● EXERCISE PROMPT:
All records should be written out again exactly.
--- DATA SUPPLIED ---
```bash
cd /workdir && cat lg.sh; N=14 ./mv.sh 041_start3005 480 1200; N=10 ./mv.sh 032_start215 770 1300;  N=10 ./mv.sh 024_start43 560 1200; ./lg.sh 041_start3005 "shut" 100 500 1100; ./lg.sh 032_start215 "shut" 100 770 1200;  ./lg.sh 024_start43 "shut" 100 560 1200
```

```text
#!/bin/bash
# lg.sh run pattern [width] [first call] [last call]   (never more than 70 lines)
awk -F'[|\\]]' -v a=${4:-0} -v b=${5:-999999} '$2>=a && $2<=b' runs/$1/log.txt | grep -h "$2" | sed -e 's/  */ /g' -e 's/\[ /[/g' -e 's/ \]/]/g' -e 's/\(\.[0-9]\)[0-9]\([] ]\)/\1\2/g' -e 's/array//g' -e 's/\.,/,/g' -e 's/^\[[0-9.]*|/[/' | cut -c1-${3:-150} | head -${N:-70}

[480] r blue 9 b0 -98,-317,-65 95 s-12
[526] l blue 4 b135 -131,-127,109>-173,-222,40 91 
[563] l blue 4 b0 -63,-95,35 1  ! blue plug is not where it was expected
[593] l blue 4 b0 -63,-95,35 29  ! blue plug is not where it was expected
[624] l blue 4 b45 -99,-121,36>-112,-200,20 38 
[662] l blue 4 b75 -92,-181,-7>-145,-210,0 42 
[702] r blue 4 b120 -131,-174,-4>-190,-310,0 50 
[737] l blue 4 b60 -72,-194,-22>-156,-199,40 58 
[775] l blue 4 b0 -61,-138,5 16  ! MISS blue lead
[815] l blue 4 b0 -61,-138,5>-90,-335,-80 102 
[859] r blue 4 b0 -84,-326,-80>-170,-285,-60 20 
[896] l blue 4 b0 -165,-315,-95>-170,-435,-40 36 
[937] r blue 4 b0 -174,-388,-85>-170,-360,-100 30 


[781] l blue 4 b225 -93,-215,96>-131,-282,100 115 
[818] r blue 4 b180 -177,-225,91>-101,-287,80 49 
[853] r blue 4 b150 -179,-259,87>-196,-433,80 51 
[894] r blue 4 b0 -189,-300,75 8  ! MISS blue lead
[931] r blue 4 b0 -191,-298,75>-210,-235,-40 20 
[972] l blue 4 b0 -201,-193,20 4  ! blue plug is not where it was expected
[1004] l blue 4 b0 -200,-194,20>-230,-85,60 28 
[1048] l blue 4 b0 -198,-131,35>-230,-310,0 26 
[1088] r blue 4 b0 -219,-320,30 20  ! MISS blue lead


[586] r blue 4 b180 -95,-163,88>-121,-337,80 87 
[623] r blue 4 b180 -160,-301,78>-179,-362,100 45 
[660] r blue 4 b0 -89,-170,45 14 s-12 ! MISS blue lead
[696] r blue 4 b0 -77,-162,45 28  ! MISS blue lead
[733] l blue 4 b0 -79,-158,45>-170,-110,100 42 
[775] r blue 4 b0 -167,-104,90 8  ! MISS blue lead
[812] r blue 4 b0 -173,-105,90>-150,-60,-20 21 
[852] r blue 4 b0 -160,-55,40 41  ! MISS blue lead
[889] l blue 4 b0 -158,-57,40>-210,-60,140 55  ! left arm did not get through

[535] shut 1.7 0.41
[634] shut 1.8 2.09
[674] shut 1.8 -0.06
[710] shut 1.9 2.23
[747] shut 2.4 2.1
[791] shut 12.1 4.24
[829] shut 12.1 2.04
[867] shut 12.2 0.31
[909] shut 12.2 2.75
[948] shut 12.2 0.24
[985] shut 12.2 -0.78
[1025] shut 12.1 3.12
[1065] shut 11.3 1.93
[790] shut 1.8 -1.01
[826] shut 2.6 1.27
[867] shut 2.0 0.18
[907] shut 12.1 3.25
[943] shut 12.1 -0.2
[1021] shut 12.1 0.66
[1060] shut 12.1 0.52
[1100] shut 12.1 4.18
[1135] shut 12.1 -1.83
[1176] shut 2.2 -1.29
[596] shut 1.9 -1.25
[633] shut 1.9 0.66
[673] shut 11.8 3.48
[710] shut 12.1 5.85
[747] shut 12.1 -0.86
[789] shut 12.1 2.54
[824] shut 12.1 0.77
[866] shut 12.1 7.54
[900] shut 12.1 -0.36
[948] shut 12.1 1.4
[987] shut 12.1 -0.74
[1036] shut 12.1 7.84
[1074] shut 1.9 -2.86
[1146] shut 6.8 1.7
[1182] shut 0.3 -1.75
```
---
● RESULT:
```bash
cd /workdir && cat lg.sh; N=14 ./mv.sh 041_start3005 480 1200; N=10 ./mv.sh 032_start215 770 1300;  N=10 ./mv.sh 024_start43 560 1200; ./lg.sh 041_start3005 "shut" 100 500 1100; ./lg.sh 032_start215 "shut" 100 770 1200;  ./lg.sh 024_start43 "shut" 100 560 1200
```

```text
#!/bin/bash
# lg.sh run pattern [width] [first call] [last call]   (never more than 70 lines)
awk -F'[|\\]]' -v a=${4:-0} -v b=${5:-999999} '$2>=a && $2<=b' runs/$1/log.txt | grep -h "$2" | sed -e 's/  */ /g' -e 's/\[ /[/g' -e 's/ \]/]/g' -e 's/\(\.[0-9]\)[0-9]\([] ]\)/\1\2/g' -e 's/array//g' -e 's/\.,/,/g' -e 's/^\[[0-9.]*|/[/' | cut -c1-${3:-150} | head -${N:-70}

[480] r blue 9 b0 -98,-317,-65 95 s-12
[526] l blue 4 b135 -131,-127,109>-173,-222,40 91 
[563] l blue 4 b0 -63,-95,35 1  ! blue plug is not where it was expected
[593] l blue 4 b0 -63,-95,35 29  ! blue plug is not where it was expected
[624] l blue 4 b45 -99,-121,36>-112,-200,20 38 
[662] l blue 4 b75 -92,-181,-7>-145,-210,0 42 
[702] r blue 4 b120 -131,-174,-4>-190,-310,0 50 
[737] l blue 4 b60 -72,-194,-22>-156,-199,40 58 
[775] l blue 4 b0 -61,-138,5 16  ! MISS blue lead
[815] l blue 4 b0 -61,-138,5>-90,-335,-80 102 
[859] r blue 4 b0 -84,-326,-80>-170,-285,-60 20 
[896] l blue 4 b0 -165,-315,-95>-170,-435,-40 36 
[937] r blue 4 b0 -174,-388,-85>-170,-360,-100 30 


[781] l blue 4 b225 -93,-215,96>-131,-282,100 115 
[818] r blue 4 b180 -177,-225,91>-101,-287,80 49 
[853] r blue 4 b150 -179,-259,87>-196,-433,80 51 
[894] r blue 4 b0 -189,-300,75 8  ! MISS blue lead
[931] r blue 4 b0 -191,-298,75>-210,-235,-40 20 
[972] l blue 4 b0 -201,-193,20 4  ! blue plug is not where it was expected
[1004] l blue 4 b0 -200,-194,20>-230,-85,60 28 
[1048] l blue 4 b0 -198,-131,35>-230,-310,0 26 
[1088] r blue 4 b0 -219,-320,30 20  ! MISS blue lead


[586] r blue 4 b180 -95,-163,88>-121,-337,80 87 
[623] r blue 4 b180 -160,-301,78>-179,-362,100 45 
[660] r blue 4 b0 -89,-170,45 14 s-12 ! MISS blue lead
[696] r blue 4 b0 -77,-162,45 28  ! MISS blue lead
[733] l blue 4 b0 -79,-158,45>-170,-110,100 42 
[775] r blue 4 b0 -167,-104,90 8  ! MISS blue lead
[812] r blue 4 b0 -173,-105,90>-150,-60,-20 21 
[852] r blue 4 b0 -160,-55,40 41  ! MISS blue lead
[889] l blue 4 b0 -158,-57,40>-210,-60,140 55  ! left arm did not get through

[535] shut 1.7 0.41
[634] shut 1.8 2.09
[674] shut 1.8 -0.06
[710] shut 1.9 2.23
[747] shut 2.4 2.1
[791] shut 12.1 4.24
[829] shut 12.1 2.04
[867] shut 12.2 0.31
[909] shut 12.2 2.75
[948] shut 12.2 0.24
[985] shut 12.2 -0.78
[1025] shut 12.1 3.12
[1065] shut 11.3 1.93
[790] shut 1.8 -1.01
[826] shut 2.6 1.27
[867] shut 2.0 0.18
[907] shut 12.1 3.25
[943] shut 12.1 -0.2
[1021] shut 12.1 0.66
[1060] shut 12.1 0.52
[1100] shut 12.1 4.18
[1135] shut 12.1 -1.83
[1176] shut 2.2 -1.29
[596] shut 1.9 -1.25
[633] shut 1.9 0.66
[673] shut 11.8 3.48
[710] shut 12.1 5.85
[747] shut 12.1 -0.86
[789] shut 12.1 2.54
[824] shut 12.1 0.77
[866] shut 12.1 7.54
[900] shut 12.1 -0.36
[948] shut 12.1 1.4
[987] shut 12.1 -0.74
[1036] shut 12.1 7.84
[1074] shut 1.9 -2.86
[1146] shut 6.8 1.7
[1182] shut 0.3 -1.75
```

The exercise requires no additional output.